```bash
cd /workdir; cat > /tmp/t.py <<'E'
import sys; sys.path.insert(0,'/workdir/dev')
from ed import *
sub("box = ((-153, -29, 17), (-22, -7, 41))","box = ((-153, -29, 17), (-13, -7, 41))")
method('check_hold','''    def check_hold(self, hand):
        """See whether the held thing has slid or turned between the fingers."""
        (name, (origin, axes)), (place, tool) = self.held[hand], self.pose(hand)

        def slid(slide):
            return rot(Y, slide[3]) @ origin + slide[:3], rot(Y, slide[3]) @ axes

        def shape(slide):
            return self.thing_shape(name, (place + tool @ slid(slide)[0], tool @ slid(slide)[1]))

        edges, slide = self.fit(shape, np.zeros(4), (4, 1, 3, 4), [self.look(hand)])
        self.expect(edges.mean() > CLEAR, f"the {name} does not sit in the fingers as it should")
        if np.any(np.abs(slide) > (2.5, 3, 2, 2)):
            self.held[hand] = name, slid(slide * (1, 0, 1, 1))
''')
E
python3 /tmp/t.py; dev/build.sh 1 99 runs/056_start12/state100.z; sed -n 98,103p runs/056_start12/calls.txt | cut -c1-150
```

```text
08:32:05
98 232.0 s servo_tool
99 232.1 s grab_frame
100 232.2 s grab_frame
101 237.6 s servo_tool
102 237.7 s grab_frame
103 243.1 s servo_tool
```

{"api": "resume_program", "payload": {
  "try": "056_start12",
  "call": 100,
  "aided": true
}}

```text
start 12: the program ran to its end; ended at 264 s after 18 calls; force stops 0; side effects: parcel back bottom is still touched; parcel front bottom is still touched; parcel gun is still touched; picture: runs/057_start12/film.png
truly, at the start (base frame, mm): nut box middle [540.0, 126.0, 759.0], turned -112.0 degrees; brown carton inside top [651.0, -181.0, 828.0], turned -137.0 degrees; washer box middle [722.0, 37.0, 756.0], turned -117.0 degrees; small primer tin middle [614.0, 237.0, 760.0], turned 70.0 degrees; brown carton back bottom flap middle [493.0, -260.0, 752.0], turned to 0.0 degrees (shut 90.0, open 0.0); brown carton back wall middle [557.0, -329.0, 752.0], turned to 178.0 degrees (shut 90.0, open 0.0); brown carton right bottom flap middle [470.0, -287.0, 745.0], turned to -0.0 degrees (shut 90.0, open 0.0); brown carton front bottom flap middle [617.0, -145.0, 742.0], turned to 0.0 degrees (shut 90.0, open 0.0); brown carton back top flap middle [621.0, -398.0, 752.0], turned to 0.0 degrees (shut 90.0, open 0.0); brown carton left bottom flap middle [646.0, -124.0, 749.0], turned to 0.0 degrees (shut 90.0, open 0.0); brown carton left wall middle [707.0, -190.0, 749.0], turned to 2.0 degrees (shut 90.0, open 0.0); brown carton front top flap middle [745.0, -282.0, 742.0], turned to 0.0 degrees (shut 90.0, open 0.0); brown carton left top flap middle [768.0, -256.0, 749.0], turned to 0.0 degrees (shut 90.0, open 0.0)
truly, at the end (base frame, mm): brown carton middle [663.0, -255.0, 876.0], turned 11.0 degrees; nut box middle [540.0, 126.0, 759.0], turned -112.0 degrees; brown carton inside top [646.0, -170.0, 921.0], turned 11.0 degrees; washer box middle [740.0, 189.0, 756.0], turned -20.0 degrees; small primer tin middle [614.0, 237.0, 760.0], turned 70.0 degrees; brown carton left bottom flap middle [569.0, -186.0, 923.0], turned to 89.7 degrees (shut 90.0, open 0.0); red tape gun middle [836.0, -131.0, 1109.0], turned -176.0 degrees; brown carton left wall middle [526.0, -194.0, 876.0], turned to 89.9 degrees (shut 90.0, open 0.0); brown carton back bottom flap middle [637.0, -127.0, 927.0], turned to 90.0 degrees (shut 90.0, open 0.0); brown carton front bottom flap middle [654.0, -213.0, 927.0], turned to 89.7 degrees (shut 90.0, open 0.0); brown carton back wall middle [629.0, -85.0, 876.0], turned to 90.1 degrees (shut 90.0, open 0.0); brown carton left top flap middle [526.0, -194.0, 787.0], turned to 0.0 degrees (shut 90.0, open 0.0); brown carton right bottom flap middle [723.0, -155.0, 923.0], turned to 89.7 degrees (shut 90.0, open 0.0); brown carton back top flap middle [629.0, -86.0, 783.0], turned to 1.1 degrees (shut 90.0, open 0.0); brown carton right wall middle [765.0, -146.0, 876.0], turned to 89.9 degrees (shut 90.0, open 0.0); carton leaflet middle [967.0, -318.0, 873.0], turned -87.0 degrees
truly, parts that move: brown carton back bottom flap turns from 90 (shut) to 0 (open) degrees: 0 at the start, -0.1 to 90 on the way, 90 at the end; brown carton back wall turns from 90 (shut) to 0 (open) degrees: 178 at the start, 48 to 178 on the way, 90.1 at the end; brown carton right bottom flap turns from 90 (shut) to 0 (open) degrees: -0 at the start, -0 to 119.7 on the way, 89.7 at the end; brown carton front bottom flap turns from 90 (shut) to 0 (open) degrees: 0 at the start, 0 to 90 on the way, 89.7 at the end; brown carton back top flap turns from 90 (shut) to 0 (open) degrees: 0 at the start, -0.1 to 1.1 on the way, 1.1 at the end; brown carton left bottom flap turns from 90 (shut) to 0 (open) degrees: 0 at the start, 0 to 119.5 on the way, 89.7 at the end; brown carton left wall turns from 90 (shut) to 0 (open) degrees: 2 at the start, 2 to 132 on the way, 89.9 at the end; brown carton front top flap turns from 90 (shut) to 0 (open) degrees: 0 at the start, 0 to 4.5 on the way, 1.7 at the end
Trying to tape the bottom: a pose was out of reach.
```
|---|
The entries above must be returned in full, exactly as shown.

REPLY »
```bash
cd /workdir; cat > /tmp/t.py <<'E'
import sys; sys.path.insert(0,'/workdir/dev')
from ed import *
sub("box = ((-153, -29, 17), (-22, -7, 41))","box = ((-153, -29, 17), (-13, -7, 41))")
method('check_hold','''    def check_hold(self, hand):
        """See whether the held thing has slid or turned between the fingers."""
        (name, (origin, axes)), (place, tool) = self.held[hand], self.pose(hand)

        def slid(slide):
            return rot(Y, slide[3]) @ origin + slide[:3], rot(Y, slide[3]) @ axes

        def shape(slide):
            return self.thing_shape(name, (place + tool @ slid(slide)[0], tool @ slid(slide)[1]))

        edges, slide = self.fit(shape, np.zeros(4), (4, 1, 3, 4), [self.look(hand)])
        self.expect(edges.mean() > CLEAR, f"the {name} does not sit in the fingers as it should")
        if np.any(np.abs(slide) > (2.5, 3, 2, 2)):
            self.held[hand] = name, slid(slide * (1, 0, 1, 1))
''')
E
python3 /tmp/t.py; dev/build.sh 1 99 runs/056_start12/state100.z; sed -n 98,103p runs/056_start12/calls.txt | cut -c1-150
```

```text
08:32:05
98 232.0 s servo_tool
99 232.1 s grab_frame
100 232.2 s grab_frame
101 237.6 s servo_tool
102 237.7 s grab_frame
103 243.1 s servo_tool
```

{"api": "resume_program", "payload": {
  "try": "056_start12",
  "call": 100,
  "aided": true
}}

```text
start 12: the program ran to its end; ended at 264 s after 18 calls; force stops 0; side effects: parcel back bottom is still touched; parcel front bottom is still touched; parcel gun is still touched; picture: runs/057_start12/film.png
truly, at the start (base frame, mm): nut box middle [540.0, 126.0, 759.0], turned -112.0 degrees; brown carton inside top [651.0, -181.0, 828.0], turned -137.0 degrees; washer box middle [722.0, 37.0, 756.0], turned -117.0 degrees; small primer tin middle [614.0, 237.0, 760.0], turned 70.0 degrees; brown carton back bottom flap middle [493.0, -260.0, 752.0], turned to 0.0 degrees (shut 90.0, open 0.0); brown carton back wall middle [557.0, -329.0, 752.0], turned to 178.0 degrees (shut 90.0, open 0.0); brown carton right bottom flap middle [470.0, -287.0, 745.0], turned to -0.0 degrees (shut 90.0, open 0.0); brown carton front bottom flap middle [617.0, -145.0, 742.0], turned to 0.0 degrees (shut 90.0, open 0.0); brown carton back top flap middle [621.0, -398.0, 752.0], turned to 0.0 degrees (shut 90.0, open 0.0); brown carton left bottom flap middle [646.0, -124.0, 749.0], turned to 0.0 degrees (shut 90.0, open 0.0); brown carton left wall middle [707.0, -190.0, 749.0], turned to 2.0 degrees (shut 90.0, open 0.0); brown carton front top flap middle [745.0, -282.0, 742.0], turned to 0.0 degrees (shut 90.0, open 0.0); brown carton left top flap middle [768.0, -256.0, 749.0], turned to 0.0 degrees (shut 90.0, open 0.0)
truly, at the end (base frame, mm): brown carton middle [663.0, -255.0, 876.0], turned 11.0 degrees; nut box middle [540.0, 126.0, 759.0], turned -112.0 degrees; brown carton inside top [646.0, -170.0, 921.0], turned 11.0 degrees; washer box middle [740.0, 189.0, 756.0], turned -20.0 degrees; small primer tin middle [614.0, 237.0, 760.0], turned 70.0 degrees; brown carton left bottom flap middle [569.0, -186.0, 923.0], turned to 89.7 degrees (shut 90.0, open 0.0); red tape gun middle [836.0, -131.0, 1109.0], turned -176.0 degrees; brown carton left wall middle [526.0, -194.0, 876.0], turned to 89.9 degrees (shut 90.0, open 0.0); brown carton back bottom flap middle [637.0, -127.0, 927.0], turned to 90.0 degrees (shut 90.0, open 0.0); brown carton front bottom flap middle [654.0, -213.0, 927.0], turned to 89.7 degrees (shut 90.0, open 0.0); brown carton back wall middle [629.0, -85.0, 876.0], turned to 90.1 degrees (shut 90.0, open 0.0); brown carton left top flap middle [526.0, -194.0, 787.0], turned to 0.0 degrees (shut 90.0, open 0.0); brown carton right bottom flap middle [723.0, -155.0, 923.0], turned to 89.7 degrees (shut 90.0, open 0.0); brown carton back top flap middle [629.0, -86.0, 783.0], turned to 1.1 degrees (shut 90.0, open 0.0); brown carton right wall middle [765.0, -146.0, 876.0], turned to 89.9 degrees (shut 90.0, open 0.0); carton leaflet middle [967.0, -318.0, 873.0], turned -87.0 degrees
truly, parts that move: brown carton back bottom flap turns from 90 (shut) to 0 (open) degrees: 0 at the start, -0.1 to 90 on the way, 90 at the end; brown carton back wall turns from 90 (shut) to 0 (open) degrees: 178 at the start, 48 to 178 on the way, 90.1 at the end; brown carton right bottom flap turns from 90 (shut) to 0 (open) degrees: -0 at the start, -0 to 119.7 on the way, 89.7 at the end; brown carton front bottom flap turns from 90 (shut) to 0 (open) degrees: 0 at the start, 0 to 90 on the way, 89.7 at the end; brown carton back top flap turns from 90 (shut) to 0 (open) degrees: 0 at the start, -0.1 to 1.1 on the way, 1.1 at the end; brown carton left bottom flap turns from 90 (shut) to 0 (open) degrees: 0 at the start, 0 to 119.5 on the way, 89.7 at the end; brown carton left wall turns from 90 (shut) to 0 (open) degrees: 2 at the start, 2 to 132 on the way, 89.9 at the end; brown carton front top flap turns from 90 (shut) to 0 (open) degrees: 0 at the start, 0 to 4.5 on the way, 1.7 at the end
Trying to tape the bottom: a pose was out of reach.
```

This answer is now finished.